Indian steel firms race to plug demand gap in China amid Covid-19 crisis

Steel Authority of India (SAIL) exported close to 130,000 tonnes of semi-finished steel to China during April and May.
Indian steel companies have cracked open an export opportunity in China — the world’s largest producer of alloy — due to the disruptions caused by the Covid-19 pandemic. 

Domestic firms are racing to plug the demand gap in China. In April and May, domestic steel producers exported mostly semi-finished steel to China. Overall exports of semi-finished steel rose 66 per cent year-on-year in April. Though the exact figure for semi-finished exports to China is not known, steel producers say a bulk would have gone to China. The share of semi-finished steel in total exports stood at 26 per cent in FY19, and 25 per cent in FY20. In April, however, the share was 41 per cent.

Steel Authority of India (SAIL) exported close to 130,000 tonnes of semi-finished steel to China during April and May. Total steel exports of the firm in the same period stood at around 200,000 tonnes. Exports to China were approximately 65 per cent of total exports during the period.
Rashtriya Ispat Nigam (RINL) said it exported over 90,000 tonnes of steel to China in May. “It is understood that the Chinese are currently not using the steel melt facilities, but only operating the mills to cater to their construction sector and infrastructure requirements,” said RINL. 

All major private sector producers, too, exported to China. Jayant Acharya, director (commercial and marketing), JSW Steel, said: “China is buying semi-finished steel and hot-rolled coils that they will further convert to downstream products.” 

V R Sharma, MD of Jindal Steel & Power, also said China had emerged as a good market for semi-finished products. Tata Steel is also understood to be exporting to China.

Industry officials said though India used to export to China years ago, the latter has only, at present, emerged as a new market for Indian steel, especially semis. India mostly imports from China, with total steel imports from the nation at 1.21 million tonnes (mt) during FY20; exports were nil. That, however, did not include semis. 

The key reason of the demand gap in China is the country’s pace of return to normalcy.

According to the World Steel Association (WSA), reduction in global steel demand this year will be mitigated by an expected faster recovery in China, compared to the rest of the world.
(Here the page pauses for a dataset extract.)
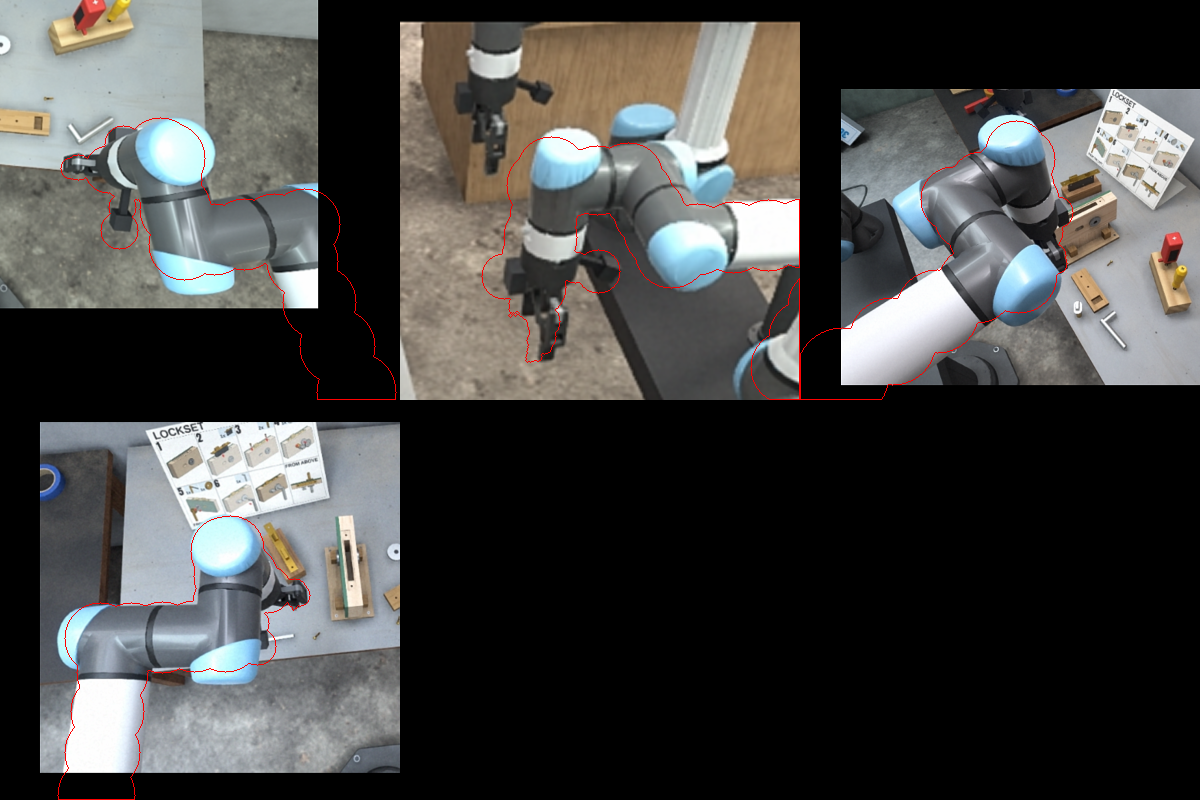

The association expects Chinese steel demand to increase by 1 per cent in 2020. In contrast, steel demand in developed economies is expected to decline by 17 per cent. 

Acharya expects sustenance in exports to China, as it pushes up domestic capital expenditure to spur demand. 

RINL, too, said that for the next few months, China will have the lion’s share of exported semis. 

However, Jayanta Roy, senior vice-president at ICRA, expressed concerns over exports of semis. “According to data, India exported close to 0.3 mt of semis in April, which was over 40 per cent of the country’s total steel exports for the month — significantly higher than the levels in the previous two years. While exports provided some relief to steelmakers in the near-absence of domestic demand, export of low-value added steel doesn’t augur well for the country’s steel sector in the medium-to-long term,” he said.  

Steel firms have been resorting to exports to tide over weak domestic demand, with industrial activity yet to restart in India. 

Acharya said exports were driving business. “For us, export dependency will be high for the next few months.” 

He added that demand from South-East Asia was healthy. “Supply gaps from Japan and South Korea, caused by the shutdown, has created a demand gap. There has been gradual improvement in demand from West Asia,” said Acharya. 

Most firms have ramped up production since April; a major driver has been exports. Till demand in the domestic market normalises, the trend will continue. 

Acharya expects demand to be at 80 per cent-levels by October-December, and return to pre-Covid levels by January-March.  “Normalisation of demand in the domestic market will be sector-specific. Construction, accounting for 60 per cent of steel usage, will improve first on the assumption of government pushing the infrastructure pipeline,” explained Acharya.